Studio album by Hazmat Modine
- Released: May 17, 2011
- Recorded: 2007
- Genre: Pop rock, blues, folk, jazz, world
- Length: 51:13
- Label: Barbès Records

Hazmat Modine chronology
| Bahamut (2006) | Cicada (2011) |  |

= Cicada (Hazmat Modine album) =

Cicada is a 2011 album by American blues/folk/world fusion/jazz band Hazmat Modine. The album was released on May 17, 2011 by Barbès Records, almost five years after their debut album, Bahamut.

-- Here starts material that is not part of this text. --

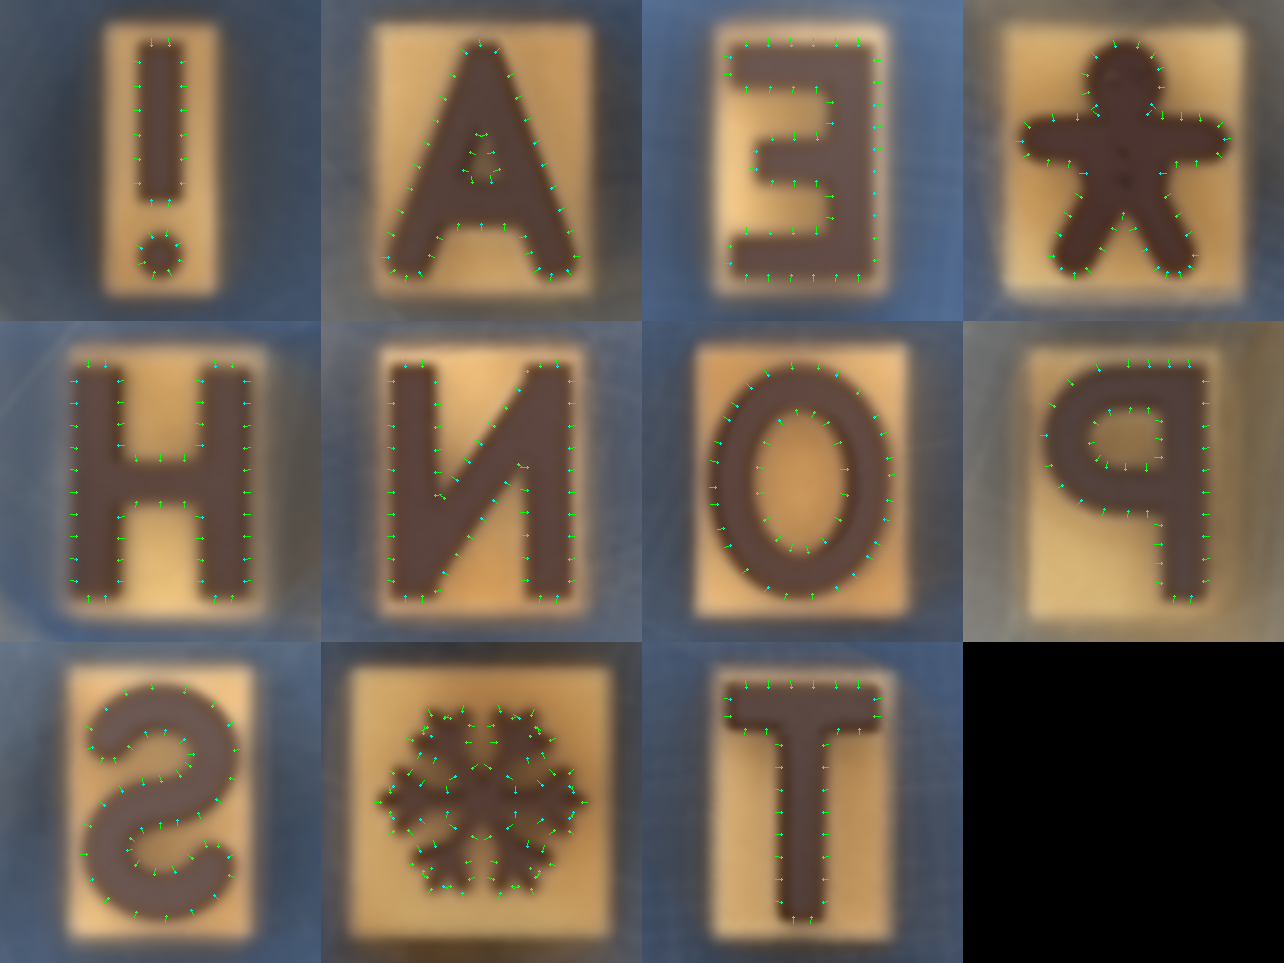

Beninese musical ensemble Gangbé Brass Band features on two tracks; Natalie Merchant and the Kronos Quartet feature on one each.

==Track listing==
All songs written by Wade Schuman except as noted

| No. | Title | Writer(s) | Length |
|---|---|---|---|
| 1. | "Mocking Bird" |  | 3:44 |
| 2. | "Child of a Blind Man" (Featuring Gangbé Brass Band and Natalie Merchant) |  | 4:12 |
| 3. | "Two Forty Seven" |  | 4:46 |
| 4. | "Cicada" | M. Gomez | 4:52 |
| 5. | "Buddy" |  | 6:08 |
| 6. | "In Two Years" | J. Daley | 2:00 |
| 7. | "I've Been Lonely for So Long" |  | 4:19 |
| 8. | "The Tide" | M. Gomez | 5:50 |
| 9. | "Ebb Tide" |  | 0:46 |
| 10. | "Walking Stick" | Irving Berlin | 3:01 |
| 11. | "So Glad" |  | 5:44 |
| 12. | "Cotonou Stomp" (Featuring Gangbé Brass Band) |  | 2:05 |
| 13. | "Dead Crow" (Featuring the Kronos Quartet) |  | 3:36 |

==Personnel==

- Magloire Ahouandjinou: Trumpet, vocals
- Martial Ahouandjinou: Trombone, vocals
- Benoît Avihoue: Percussion, vocals
- Bill Barrett: Chromatic harmonica, vocals
- Alexis Bloom: Vocals
- Elaine Caswell: Vocals
- Joseph Daley: Sousaphone, tuba
- Athanase Dehoumon: Flugelhorn, vocals
- Hank Dutt: Viola
- Steve Elson: Clarinet, contra-alto clarinet, piccolo, baritone saxophone, soprano saxophone, tenor saxophone
- Michael Farkas: Handclapping, vocals
- Alexander Fedoriouk: Cimbalom
- Pam Fleming: Trumpet
- Lucien Gbaguidi: Saxophone, vocals
- Michael Gomez: Balalaika, electric mandocello, guitar, resonator guitar, lap steel guitar, shamisen
- David Harrington: Violin
- Richard Livingston Huntley: Drums, gong, log drums, talking drum
- Crespin Kpitiki: Percussion, vocals
- Scott Lehrer: Vocals
- Natalie Merchant: Vocals
- Erik Della Penna: Guitar, handclapping, vocals
- Reut Regev: Trombone
- Catherine Russell: Vocals
- Wade Schuman: Guitar, handclapping, vocals
- John Sherba: Violin
- Pete Smith: Guitar, vocals
- James Vodounnon: Sousaphone, vocals
- Eric Yovogan: Trumpet, vocals
- Jeffrey Zeigler: Cello

==Reception==
Cicada received positive reviews from critics. Robin Denselow, writing for The Guardian, gave the album four out of five stars. Calling it "a brave and unexpected record", he was complimentary of several tracks but singled out the collaborations with Gangbé Brass Band, Natalie Merchant, and the Kronos Quartet as highlights. In another four-star review, All About Jazz praised the band's eclectic makeup and concluded, "Even if Cicada doesn't surpass the novelty or the awards of the group's debut, Bahamut, it is a CD of spectacular aural aurora; one that brings an authentic, multi-referenced, American approach to the concept of world music."

Bill Lupoletti, host of the "Global a Go-Go" program on WRIR public radio, called Cicada a "brilliant album", highlighting "Child of a Blind Man", "I've Been Lonely for So Long", "Walking Stick", "So Glad", and "Dead Crow" as the album's best tracks. Allmusic's William Ruhlmann considered Cicada more "traditional jazz" than Bahamut, while still calling the band's sound "an eclectic mixture of roots styles that is nearly beyond category".